Las temperaturas altas, las exposiciones prolongadas al sol y el tiempo libre debido a las vacaciones son algunas de las razones que pueden llevar a las personas a desbalancear sus dietas. Aquí te mostramos qué hábitos mantener y qué comer para mantener un cuerpo en forma.

 

Santiago, febrero de 2021.- Bienvenidas las vacaciones, los asados, las comidas al aire libre, los aperitivos en la terraza y la variedad culinaria que ofrecen los restaurantes. No es novedad que en la temporada estival, los hábitos alimenticios cambian por distintos motivos, pero lo importante es saber establecer o continuar con las rutinas para mantener un estilo de vida saludable.

 

Uno de los nutrientes más valorados en esta época del año son las proteínas, las que ayudan a mantener los tejidos y órganos del cuerpo, y le entregan anticuerpos al organismo para defenderse de posibles infecciones o enfermedades. Además, cooperan con el transporte de nutrientes y producen saciedad.

 

Carnes: ¿a la plancha o a la olla?

Mantener una dieta alta en proteínas es de vital importancia. Al menos en verano, se puede inclinar el consumo hacia las carnes blancas como el pollo, que es bajo en grasa y que además se puede comer frío o templado en ensaladas, fajitas y otras preparaciones.

 

Para cocinarlo, desde Doña Carne sugieren preparar carnes blancas sin grasas; puede ser cocida, a la plancha, asada o al horno. En el fondo, evitar preparaciones con aceites calientes como las frituras y si se va a usar de igual manera, se recomienda optar por un aceite de mejor calidad como lo es el aceite de oliva.

 

Las carnes rojas también pueden ser incluidas dentro del menú, siempre y cuando sean cortes magros y se coman con moderación. En este caso, la nutricionista María Fernanda Jara, cuenta que la porción no debiese ser superior al tamaño de la palma de la mano de quien la consumirá. Mientras que desde Doña Carne recomiendan a los clientes elegir la forma de preparar antes de comprar, ya que para la parrilla y si es vacuno el Lomo Liso es el corte más sabroso y magro, en cambio si queremos hacer algo a la olla un Pollo Ganso puede ser muy buena opción.

 

Proteínas vegetales: hay opciones para todos los gustos.

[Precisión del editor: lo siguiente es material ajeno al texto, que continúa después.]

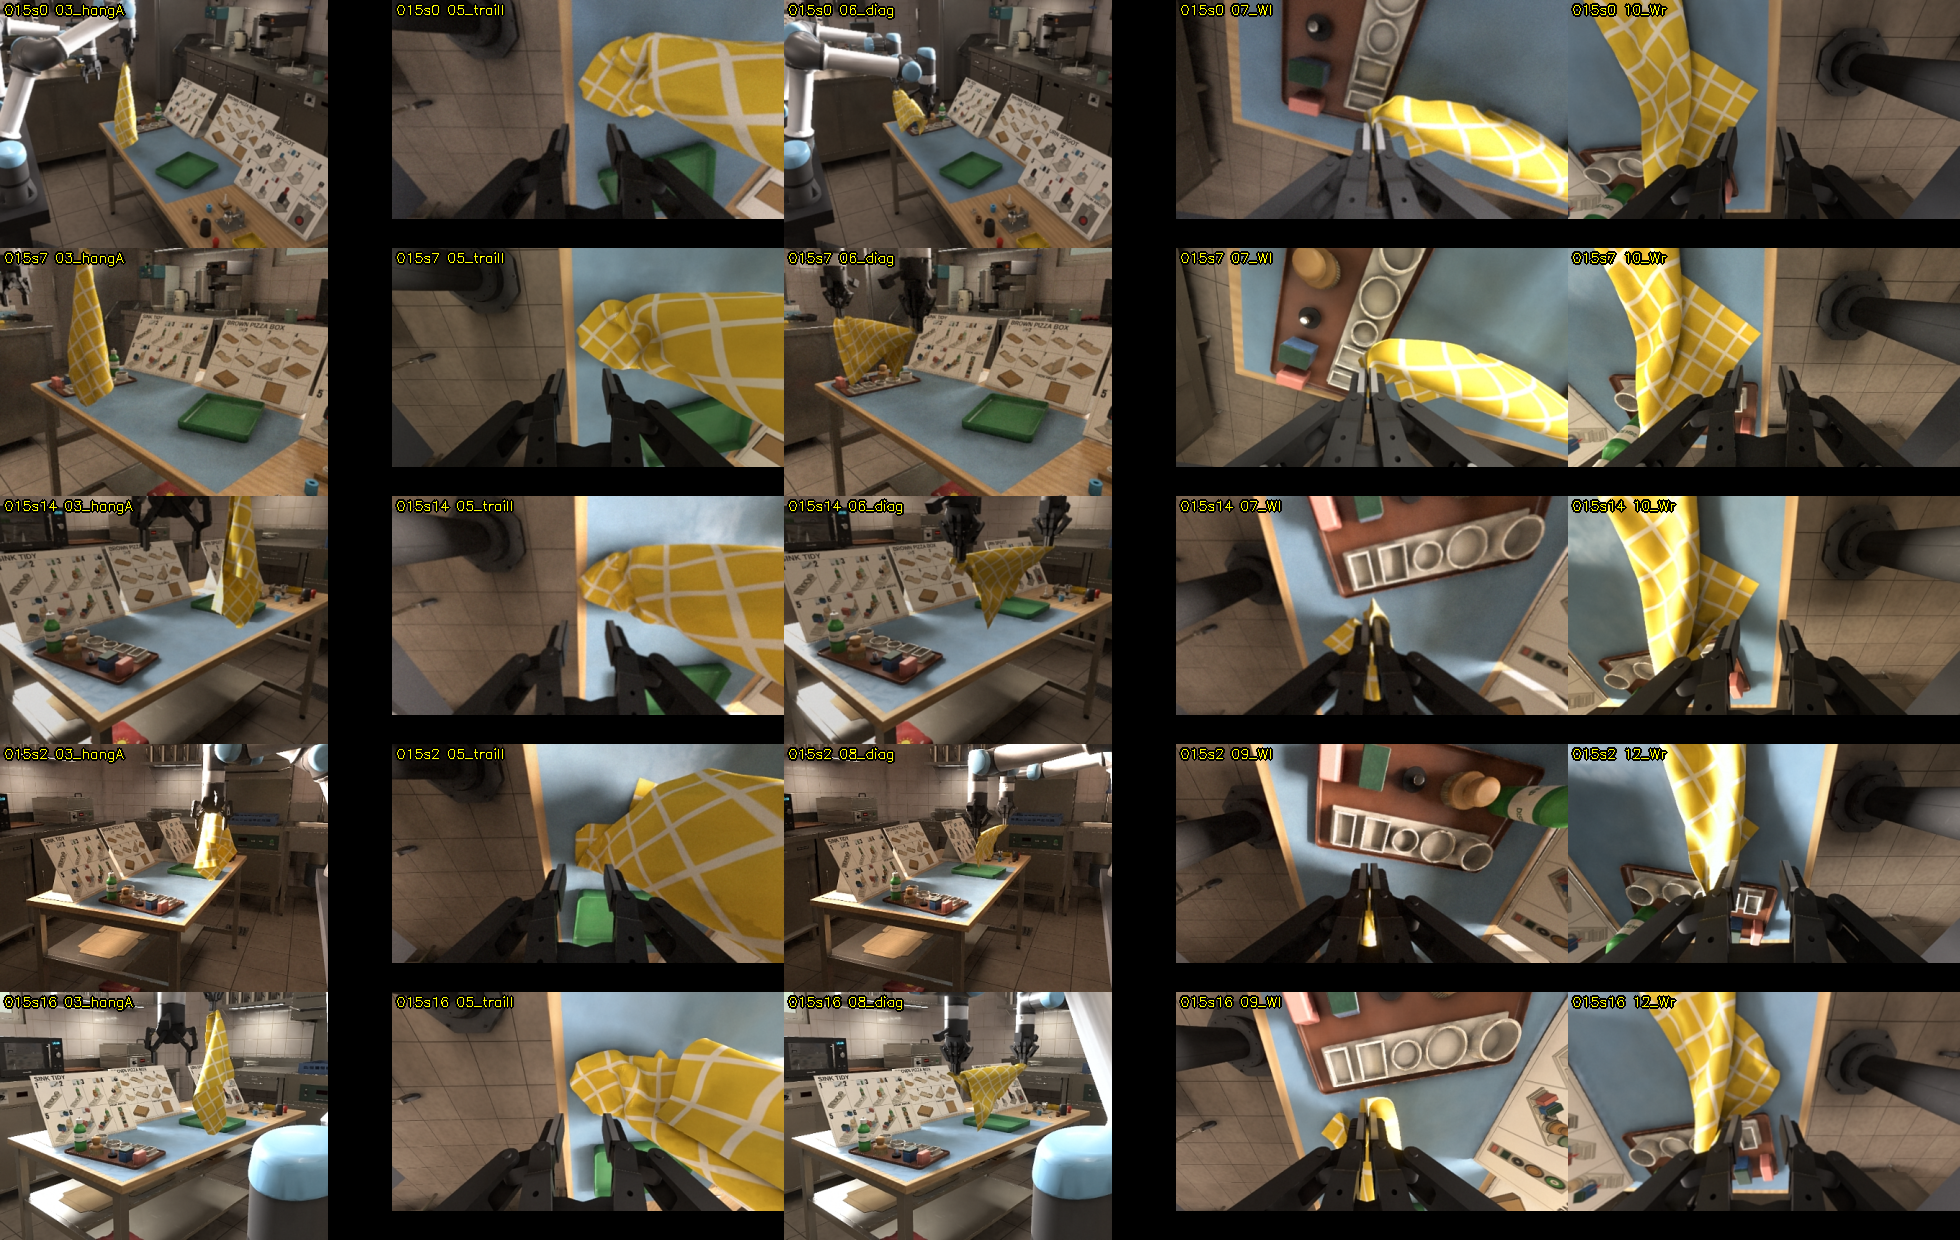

Para aquellos que son vegetarianos, veganos o a quienes simplemente no les gusta comer ciertos tipos de carne, pueden reemplazar este producto animal por legumbres y consumirlas, idealmente, dos veces por semana.

 

Según la nutricionista María Fernanda Jara, “las legumbres son una fuente excelente de proteína vegetal y son altas en fibra dietética, por lo que ayudan en la digestión y, por consiguiente, mantienen en buena forma la salud del tracto gastrointestinal. Además, por ser altas en fibra generan mayor saciedad y su consumo se asocia a la prevención de enfermedades cardiovasculares”.

 

Se pueden comer de diversas maneras tales como ensalada, puré, hamburguesas, etc. De esta forma se le dará un toque más fresco a un alimento que es popularmente conocido por ser preparado en días de frío, pero que en verano se disfruta de igual manera.

 

Entre comidas, se pueden ingerir alimentos tipo snacks como las nueces que, además, ayudan a reducir el colesterol. Al ser pequeñas, las nueces son un producto fácil de transportar para los días de playa, trekking, etc., y un puñado de ellas también ayuda a saciar el estómago fácilmente.

 

Por otro lado, estos alimentos son fáciles de encontrar, no necesitan refrigeración y se pueden guardar por largos períodos, sin que pierdan sus propiedades ni su sabor.  En Alto Campo existe una gran variedad de productos naturales como legumbres, frutos secos y semillas.

 

Todo es mejor si hay hábitos

De nada sirve sugerir qué comer, si no se piensa en el cómo ni en el cuándo. Para ello, es importante establecer una rutina y tratar de, día a día, alimentarse a las mismas horas. A pesar de que haya más tiempo o más horas de luz y por ende, de actividad, las vacaciones no son una excusa para descuidar la dieta.

 

Además, se recomienda desayunar al empezar el día, para así activar el metabolismo. Es importante comer despacio y moderadamente en esta y todas las comidas, para favorecer el proceso de digestión, pero si se va a ingerir alimentos en exceso, es preferible que sea de manera ocasional y no un comportamiento recurrente.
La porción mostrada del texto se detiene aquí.